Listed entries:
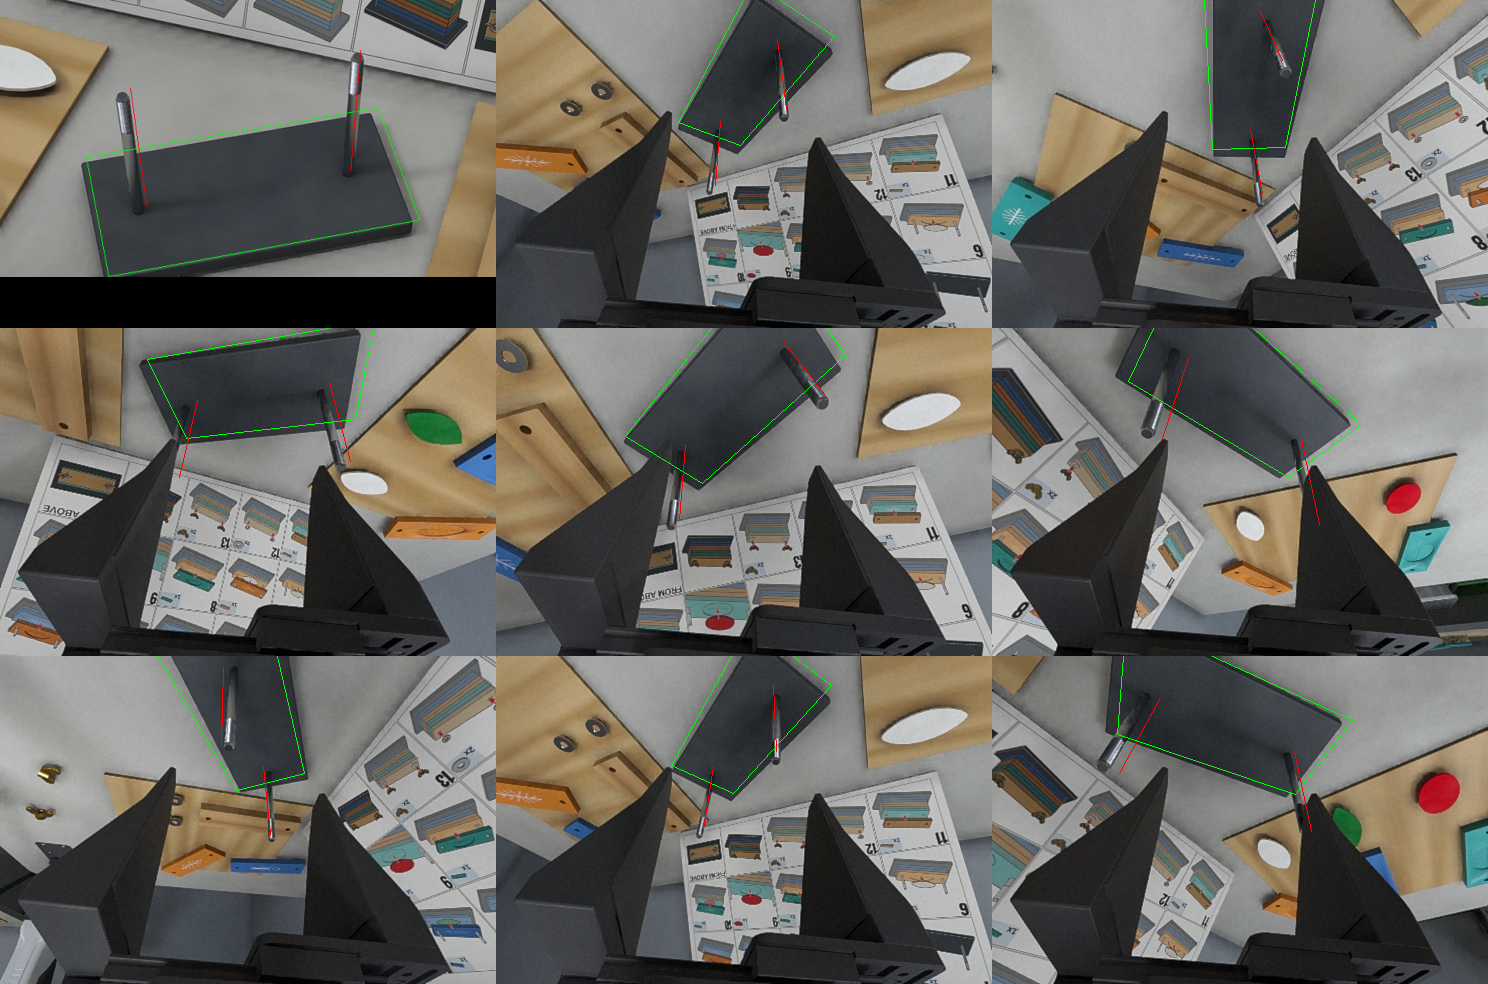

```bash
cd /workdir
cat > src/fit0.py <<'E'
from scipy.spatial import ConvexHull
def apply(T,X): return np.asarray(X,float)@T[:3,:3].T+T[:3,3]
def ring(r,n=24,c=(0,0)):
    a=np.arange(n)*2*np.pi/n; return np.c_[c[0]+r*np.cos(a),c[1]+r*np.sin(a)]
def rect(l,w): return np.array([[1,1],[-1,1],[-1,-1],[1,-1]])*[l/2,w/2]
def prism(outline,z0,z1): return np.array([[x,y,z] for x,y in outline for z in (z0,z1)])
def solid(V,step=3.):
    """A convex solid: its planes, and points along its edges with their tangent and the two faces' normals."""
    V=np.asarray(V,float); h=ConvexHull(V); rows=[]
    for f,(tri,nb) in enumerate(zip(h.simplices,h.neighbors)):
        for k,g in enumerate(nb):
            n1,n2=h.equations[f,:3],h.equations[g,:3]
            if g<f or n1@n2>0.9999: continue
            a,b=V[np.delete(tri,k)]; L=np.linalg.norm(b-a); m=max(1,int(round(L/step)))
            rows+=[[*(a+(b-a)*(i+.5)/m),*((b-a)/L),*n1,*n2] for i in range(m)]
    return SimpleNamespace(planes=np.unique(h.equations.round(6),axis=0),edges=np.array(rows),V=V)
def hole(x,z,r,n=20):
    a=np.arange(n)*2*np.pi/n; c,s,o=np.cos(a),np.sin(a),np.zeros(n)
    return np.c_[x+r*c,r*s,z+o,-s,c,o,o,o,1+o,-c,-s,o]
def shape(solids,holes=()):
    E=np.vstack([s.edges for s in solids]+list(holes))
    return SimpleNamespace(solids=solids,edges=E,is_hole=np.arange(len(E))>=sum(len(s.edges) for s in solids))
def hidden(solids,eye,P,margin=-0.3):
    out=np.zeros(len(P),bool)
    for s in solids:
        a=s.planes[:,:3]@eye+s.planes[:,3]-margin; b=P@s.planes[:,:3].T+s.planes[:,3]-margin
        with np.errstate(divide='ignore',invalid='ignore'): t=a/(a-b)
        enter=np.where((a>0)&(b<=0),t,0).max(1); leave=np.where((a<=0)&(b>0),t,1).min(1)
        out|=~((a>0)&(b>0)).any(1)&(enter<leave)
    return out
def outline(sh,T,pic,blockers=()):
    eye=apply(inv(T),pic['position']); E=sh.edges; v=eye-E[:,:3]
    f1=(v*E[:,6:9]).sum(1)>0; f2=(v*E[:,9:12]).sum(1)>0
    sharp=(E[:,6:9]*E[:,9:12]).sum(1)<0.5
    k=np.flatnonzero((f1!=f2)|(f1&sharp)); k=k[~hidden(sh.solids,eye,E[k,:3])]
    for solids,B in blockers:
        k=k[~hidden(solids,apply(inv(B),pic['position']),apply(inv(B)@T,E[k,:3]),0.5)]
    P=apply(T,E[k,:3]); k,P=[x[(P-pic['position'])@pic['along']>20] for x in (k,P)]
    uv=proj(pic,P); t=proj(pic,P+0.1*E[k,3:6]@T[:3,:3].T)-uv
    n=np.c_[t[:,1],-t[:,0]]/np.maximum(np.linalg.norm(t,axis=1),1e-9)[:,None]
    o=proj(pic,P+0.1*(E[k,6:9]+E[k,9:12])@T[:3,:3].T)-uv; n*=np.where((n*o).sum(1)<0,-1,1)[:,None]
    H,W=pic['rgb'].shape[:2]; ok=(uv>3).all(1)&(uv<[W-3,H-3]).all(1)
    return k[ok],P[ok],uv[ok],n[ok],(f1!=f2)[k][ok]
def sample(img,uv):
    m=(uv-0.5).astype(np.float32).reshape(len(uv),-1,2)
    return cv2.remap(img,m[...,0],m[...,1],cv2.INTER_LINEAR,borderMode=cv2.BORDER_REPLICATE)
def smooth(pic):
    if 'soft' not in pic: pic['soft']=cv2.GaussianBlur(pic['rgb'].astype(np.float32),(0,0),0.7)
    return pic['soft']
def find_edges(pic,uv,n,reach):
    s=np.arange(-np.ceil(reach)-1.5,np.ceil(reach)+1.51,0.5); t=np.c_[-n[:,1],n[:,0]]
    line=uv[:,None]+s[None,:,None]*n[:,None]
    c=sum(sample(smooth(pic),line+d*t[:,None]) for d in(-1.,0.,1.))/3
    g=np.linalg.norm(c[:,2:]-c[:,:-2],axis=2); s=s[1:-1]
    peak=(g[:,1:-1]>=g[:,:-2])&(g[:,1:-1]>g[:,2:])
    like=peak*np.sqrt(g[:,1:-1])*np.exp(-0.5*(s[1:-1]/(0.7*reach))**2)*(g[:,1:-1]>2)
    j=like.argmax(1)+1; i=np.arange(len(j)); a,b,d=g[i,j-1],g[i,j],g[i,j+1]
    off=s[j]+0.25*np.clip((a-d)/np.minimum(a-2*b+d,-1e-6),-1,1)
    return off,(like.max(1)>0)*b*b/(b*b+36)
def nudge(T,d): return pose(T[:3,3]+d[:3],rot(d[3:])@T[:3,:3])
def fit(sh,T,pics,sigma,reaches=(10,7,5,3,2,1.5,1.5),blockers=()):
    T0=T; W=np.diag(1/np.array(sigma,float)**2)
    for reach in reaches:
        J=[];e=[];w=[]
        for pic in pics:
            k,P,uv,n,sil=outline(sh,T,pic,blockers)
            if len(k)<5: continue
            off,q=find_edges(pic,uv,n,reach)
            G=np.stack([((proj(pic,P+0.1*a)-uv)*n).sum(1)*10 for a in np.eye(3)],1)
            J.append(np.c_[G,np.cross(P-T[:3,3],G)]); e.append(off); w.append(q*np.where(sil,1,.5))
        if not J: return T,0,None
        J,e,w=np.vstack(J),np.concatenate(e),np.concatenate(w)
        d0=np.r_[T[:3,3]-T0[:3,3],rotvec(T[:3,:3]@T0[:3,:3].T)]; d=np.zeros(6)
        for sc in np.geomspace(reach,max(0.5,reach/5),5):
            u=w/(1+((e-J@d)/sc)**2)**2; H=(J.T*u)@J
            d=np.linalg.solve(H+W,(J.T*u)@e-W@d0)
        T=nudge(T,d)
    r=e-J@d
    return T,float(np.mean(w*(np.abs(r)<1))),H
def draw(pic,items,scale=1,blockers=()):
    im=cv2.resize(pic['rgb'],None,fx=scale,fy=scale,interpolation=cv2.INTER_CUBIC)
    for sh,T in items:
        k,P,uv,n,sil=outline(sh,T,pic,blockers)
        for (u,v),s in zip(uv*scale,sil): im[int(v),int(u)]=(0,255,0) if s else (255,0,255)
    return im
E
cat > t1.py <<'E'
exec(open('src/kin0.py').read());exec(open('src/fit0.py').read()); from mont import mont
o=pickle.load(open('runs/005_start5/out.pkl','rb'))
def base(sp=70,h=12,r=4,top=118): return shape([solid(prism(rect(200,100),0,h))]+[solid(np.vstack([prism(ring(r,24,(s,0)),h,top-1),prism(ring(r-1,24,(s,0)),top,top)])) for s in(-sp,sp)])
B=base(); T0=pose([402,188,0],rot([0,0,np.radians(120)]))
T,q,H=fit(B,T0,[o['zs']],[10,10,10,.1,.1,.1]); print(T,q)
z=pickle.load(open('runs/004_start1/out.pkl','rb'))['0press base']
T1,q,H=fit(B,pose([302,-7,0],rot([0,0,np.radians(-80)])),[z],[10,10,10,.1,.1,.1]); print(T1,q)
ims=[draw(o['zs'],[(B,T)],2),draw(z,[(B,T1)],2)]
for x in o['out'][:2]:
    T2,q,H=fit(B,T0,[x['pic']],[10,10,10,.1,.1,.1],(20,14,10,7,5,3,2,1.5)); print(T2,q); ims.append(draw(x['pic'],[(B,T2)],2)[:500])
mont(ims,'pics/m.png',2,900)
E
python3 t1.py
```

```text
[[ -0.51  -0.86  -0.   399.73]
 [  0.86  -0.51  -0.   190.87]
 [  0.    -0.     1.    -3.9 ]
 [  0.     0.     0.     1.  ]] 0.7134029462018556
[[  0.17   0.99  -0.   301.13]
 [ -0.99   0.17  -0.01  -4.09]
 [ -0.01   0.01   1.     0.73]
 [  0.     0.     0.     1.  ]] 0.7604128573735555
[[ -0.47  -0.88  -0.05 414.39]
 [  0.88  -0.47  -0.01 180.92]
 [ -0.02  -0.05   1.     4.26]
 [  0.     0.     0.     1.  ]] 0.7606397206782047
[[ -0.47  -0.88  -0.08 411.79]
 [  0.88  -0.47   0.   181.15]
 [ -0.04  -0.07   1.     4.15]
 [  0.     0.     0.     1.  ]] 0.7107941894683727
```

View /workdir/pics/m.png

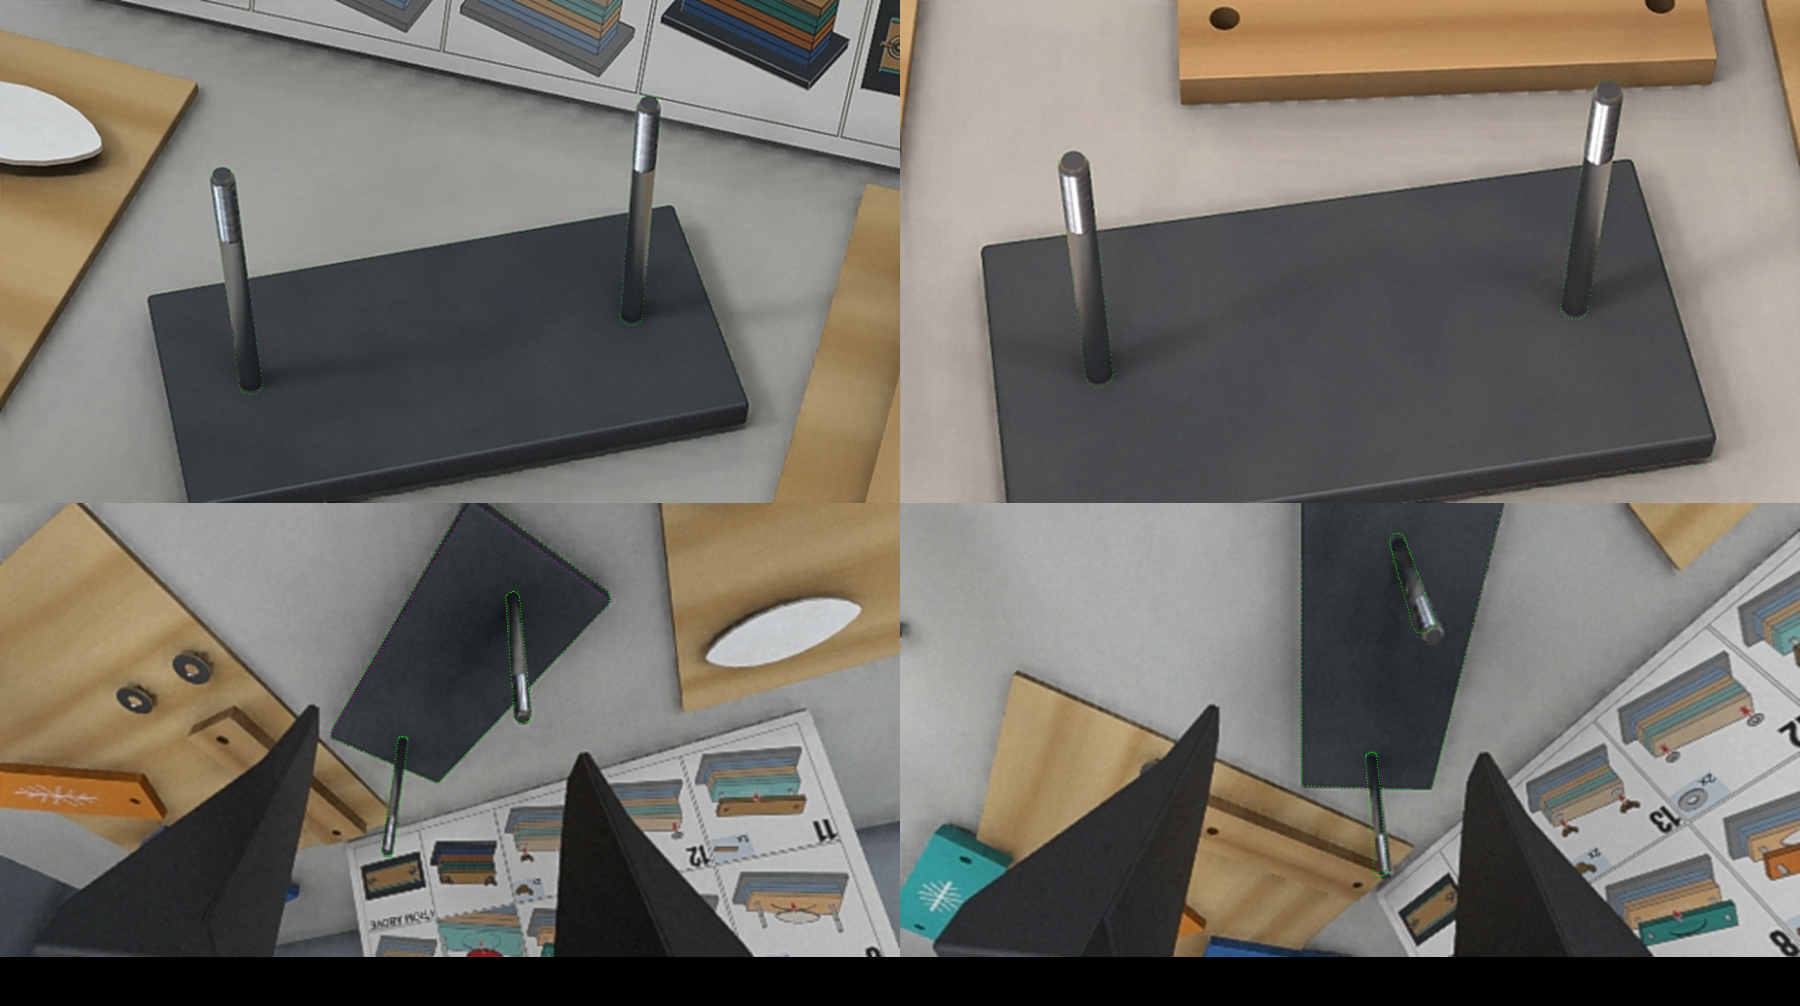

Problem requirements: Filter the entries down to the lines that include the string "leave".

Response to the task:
        enter=np.where((a>0)&(b<=0),t,0).max(1); leave=np.where((a<=0)&(b>0),t,1).min(1)
        out|=~((a>0)&(b>0)).any(1)&(enter<leave)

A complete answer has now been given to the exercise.